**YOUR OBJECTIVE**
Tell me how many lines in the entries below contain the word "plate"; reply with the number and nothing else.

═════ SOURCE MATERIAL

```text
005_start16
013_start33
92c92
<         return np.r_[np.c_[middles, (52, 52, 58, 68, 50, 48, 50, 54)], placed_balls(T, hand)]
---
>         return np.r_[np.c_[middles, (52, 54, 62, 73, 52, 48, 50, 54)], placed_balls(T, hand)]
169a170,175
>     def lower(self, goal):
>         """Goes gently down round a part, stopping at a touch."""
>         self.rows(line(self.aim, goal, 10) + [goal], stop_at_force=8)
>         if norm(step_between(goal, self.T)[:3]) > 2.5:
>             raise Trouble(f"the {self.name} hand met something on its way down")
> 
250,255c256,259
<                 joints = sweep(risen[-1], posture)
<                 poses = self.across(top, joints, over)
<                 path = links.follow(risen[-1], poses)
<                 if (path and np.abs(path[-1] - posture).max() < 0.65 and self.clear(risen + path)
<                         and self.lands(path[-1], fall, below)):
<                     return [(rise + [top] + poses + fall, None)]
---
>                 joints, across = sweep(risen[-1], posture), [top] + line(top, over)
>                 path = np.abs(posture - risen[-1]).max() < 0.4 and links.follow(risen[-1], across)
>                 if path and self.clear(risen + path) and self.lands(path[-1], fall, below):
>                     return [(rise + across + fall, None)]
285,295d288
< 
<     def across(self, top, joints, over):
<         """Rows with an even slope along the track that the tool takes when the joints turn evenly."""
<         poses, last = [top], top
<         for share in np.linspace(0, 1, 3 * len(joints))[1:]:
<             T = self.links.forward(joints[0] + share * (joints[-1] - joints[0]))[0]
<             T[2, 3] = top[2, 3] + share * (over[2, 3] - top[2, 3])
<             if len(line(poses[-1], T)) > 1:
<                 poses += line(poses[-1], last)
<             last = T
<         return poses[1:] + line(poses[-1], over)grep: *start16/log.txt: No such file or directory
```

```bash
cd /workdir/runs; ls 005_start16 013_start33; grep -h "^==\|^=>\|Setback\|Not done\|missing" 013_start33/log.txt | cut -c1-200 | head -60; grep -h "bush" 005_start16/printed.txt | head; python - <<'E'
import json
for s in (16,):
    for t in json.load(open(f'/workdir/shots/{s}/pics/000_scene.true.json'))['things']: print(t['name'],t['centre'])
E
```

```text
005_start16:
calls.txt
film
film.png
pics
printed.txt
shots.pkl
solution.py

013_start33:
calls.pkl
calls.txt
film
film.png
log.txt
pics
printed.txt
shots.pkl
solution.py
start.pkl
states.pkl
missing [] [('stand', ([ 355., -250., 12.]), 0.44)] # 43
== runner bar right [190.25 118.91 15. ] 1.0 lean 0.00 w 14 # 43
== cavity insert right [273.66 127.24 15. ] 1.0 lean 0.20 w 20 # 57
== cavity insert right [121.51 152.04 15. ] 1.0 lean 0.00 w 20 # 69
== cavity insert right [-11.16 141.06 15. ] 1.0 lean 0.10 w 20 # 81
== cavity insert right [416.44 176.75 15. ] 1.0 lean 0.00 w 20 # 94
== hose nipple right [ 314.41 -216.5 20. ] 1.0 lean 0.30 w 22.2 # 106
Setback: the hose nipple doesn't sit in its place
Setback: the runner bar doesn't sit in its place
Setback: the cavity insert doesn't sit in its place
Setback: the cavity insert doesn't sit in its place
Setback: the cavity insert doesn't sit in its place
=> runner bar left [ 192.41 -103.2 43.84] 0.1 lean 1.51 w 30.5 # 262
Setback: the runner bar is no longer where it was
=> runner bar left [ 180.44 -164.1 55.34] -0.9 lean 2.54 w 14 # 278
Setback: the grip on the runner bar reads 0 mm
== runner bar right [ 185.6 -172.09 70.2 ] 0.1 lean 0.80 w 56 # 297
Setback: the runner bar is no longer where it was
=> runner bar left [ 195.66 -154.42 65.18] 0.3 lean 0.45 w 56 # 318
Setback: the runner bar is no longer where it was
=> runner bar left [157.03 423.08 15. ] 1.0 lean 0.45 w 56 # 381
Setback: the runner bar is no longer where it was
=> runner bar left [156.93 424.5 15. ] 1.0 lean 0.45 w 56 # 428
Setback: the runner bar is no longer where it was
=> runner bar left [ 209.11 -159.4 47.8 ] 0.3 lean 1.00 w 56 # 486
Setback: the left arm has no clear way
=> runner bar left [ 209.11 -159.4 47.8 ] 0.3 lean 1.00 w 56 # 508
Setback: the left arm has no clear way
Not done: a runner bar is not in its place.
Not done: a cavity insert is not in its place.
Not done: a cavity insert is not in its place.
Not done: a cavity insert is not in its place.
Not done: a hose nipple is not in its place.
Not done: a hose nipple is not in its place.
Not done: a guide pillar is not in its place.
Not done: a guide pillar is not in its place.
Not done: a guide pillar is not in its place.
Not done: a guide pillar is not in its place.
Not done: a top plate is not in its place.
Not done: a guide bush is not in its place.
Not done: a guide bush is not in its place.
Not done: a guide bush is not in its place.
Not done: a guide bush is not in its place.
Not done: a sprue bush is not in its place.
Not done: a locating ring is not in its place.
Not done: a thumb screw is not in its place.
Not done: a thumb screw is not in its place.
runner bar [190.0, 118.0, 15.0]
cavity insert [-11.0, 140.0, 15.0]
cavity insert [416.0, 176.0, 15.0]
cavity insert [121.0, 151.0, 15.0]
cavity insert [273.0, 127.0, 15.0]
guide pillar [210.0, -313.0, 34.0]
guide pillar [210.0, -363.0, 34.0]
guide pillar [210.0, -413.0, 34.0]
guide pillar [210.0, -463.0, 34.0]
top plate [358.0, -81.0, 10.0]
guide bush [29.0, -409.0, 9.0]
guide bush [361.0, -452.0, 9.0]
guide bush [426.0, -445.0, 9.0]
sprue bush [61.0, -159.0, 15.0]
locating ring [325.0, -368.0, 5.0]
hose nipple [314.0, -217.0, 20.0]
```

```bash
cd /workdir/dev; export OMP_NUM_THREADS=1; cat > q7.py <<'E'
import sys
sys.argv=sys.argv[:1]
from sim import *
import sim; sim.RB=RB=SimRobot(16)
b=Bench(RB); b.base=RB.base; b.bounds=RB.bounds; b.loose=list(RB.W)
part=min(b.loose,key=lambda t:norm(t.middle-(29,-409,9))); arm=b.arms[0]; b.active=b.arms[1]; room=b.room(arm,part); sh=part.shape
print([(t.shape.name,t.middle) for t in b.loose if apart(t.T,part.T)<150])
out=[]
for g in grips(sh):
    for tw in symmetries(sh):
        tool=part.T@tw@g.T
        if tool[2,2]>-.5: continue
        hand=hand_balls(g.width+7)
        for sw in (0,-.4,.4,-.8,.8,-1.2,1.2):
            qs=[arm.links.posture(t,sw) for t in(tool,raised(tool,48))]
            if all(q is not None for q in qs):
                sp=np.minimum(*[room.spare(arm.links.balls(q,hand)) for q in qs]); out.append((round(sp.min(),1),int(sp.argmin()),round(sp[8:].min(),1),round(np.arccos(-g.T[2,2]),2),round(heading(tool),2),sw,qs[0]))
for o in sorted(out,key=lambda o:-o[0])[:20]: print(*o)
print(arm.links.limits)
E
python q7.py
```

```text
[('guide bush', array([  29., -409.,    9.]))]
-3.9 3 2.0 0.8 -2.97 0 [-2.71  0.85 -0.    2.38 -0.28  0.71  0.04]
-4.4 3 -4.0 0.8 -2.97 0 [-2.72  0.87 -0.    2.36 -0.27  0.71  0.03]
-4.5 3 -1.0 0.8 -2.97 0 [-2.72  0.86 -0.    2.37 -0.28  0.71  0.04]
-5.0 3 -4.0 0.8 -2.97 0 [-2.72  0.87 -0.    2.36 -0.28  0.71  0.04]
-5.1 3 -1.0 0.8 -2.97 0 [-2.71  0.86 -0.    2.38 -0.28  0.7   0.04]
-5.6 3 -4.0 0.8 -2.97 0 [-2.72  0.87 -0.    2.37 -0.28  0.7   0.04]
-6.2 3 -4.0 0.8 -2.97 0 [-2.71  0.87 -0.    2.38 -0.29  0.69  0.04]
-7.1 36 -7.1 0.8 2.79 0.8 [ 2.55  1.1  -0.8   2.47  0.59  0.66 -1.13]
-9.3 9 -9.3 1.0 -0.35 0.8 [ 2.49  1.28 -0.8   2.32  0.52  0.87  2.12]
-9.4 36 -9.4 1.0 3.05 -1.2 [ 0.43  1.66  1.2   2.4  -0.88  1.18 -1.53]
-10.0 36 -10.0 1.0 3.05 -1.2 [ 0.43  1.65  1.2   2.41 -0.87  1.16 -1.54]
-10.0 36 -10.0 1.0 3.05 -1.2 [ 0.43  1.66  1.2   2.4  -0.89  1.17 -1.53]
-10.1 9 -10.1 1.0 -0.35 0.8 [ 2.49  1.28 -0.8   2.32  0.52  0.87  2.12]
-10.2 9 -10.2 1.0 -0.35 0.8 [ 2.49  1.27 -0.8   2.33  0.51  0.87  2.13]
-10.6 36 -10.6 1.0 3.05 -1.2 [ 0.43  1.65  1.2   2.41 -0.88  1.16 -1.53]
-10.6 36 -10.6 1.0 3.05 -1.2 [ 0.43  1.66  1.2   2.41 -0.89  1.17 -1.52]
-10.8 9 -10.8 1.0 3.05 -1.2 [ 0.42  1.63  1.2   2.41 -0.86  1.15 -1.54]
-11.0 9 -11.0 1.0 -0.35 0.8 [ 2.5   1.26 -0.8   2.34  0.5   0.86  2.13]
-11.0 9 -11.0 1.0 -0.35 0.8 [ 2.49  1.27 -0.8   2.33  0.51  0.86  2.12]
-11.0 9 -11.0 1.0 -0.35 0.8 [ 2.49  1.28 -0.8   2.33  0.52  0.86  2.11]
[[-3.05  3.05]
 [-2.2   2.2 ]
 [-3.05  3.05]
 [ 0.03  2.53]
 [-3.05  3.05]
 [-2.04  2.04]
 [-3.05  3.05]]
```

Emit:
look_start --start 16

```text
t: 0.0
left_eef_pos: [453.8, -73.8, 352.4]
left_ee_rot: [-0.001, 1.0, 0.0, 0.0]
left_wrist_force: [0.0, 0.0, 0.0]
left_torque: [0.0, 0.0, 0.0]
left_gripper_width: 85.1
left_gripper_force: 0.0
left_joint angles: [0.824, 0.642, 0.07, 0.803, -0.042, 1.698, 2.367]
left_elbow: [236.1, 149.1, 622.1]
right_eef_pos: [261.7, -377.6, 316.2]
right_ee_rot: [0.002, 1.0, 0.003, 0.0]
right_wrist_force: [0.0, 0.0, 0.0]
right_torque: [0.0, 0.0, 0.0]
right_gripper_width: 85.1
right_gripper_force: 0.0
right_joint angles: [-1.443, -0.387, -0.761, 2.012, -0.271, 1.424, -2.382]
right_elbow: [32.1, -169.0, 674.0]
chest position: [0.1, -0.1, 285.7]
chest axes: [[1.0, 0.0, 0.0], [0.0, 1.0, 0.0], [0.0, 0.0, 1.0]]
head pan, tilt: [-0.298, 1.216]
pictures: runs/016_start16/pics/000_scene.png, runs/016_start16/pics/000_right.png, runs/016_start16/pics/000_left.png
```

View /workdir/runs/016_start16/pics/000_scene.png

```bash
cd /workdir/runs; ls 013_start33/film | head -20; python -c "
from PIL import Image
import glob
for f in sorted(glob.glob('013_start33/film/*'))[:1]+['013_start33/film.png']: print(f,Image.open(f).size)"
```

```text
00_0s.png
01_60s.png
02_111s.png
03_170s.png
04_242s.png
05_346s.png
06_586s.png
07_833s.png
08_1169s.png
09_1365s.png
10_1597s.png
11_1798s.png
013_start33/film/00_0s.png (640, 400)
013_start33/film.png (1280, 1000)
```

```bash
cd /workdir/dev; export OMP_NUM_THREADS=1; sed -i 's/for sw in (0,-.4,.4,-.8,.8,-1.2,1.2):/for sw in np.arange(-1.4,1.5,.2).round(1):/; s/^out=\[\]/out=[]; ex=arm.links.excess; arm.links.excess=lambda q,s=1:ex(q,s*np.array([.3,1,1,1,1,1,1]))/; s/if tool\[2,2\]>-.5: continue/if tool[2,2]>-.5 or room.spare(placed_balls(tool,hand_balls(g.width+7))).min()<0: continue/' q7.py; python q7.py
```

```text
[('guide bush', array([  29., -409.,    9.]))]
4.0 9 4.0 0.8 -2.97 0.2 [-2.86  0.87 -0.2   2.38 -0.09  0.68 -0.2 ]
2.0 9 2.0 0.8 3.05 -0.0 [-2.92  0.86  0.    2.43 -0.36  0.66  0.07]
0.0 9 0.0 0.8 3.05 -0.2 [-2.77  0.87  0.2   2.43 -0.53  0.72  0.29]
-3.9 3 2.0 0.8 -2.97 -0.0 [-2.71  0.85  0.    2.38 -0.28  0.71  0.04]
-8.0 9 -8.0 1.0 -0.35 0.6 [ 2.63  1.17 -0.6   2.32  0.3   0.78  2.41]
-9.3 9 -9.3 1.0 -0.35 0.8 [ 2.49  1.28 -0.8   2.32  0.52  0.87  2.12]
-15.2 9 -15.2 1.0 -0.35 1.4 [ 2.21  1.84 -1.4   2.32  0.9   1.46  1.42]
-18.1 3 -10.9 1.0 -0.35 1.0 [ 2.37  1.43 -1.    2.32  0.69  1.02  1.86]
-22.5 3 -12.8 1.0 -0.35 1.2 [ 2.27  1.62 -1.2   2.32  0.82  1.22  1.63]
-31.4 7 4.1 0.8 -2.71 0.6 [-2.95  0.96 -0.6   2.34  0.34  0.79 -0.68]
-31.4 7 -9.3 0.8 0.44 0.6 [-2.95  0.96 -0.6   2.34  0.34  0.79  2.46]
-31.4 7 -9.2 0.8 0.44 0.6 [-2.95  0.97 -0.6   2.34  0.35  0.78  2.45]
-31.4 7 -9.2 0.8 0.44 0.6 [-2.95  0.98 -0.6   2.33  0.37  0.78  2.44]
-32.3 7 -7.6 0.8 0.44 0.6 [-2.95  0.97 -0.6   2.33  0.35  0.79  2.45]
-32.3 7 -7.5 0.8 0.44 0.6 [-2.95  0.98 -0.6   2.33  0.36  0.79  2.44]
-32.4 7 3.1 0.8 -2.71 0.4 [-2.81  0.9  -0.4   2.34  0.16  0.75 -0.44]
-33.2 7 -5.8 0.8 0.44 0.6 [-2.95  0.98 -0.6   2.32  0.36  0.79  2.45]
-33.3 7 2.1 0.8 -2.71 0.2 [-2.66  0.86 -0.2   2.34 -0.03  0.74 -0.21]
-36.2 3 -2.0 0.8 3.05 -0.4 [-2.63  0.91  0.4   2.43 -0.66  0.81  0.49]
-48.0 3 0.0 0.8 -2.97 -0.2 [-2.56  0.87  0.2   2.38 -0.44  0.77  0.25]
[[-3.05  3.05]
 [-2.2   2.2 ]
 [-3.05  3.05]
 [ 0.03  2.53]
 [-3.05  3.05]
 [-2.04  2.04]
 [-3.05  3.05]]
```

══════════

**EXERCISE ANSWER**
2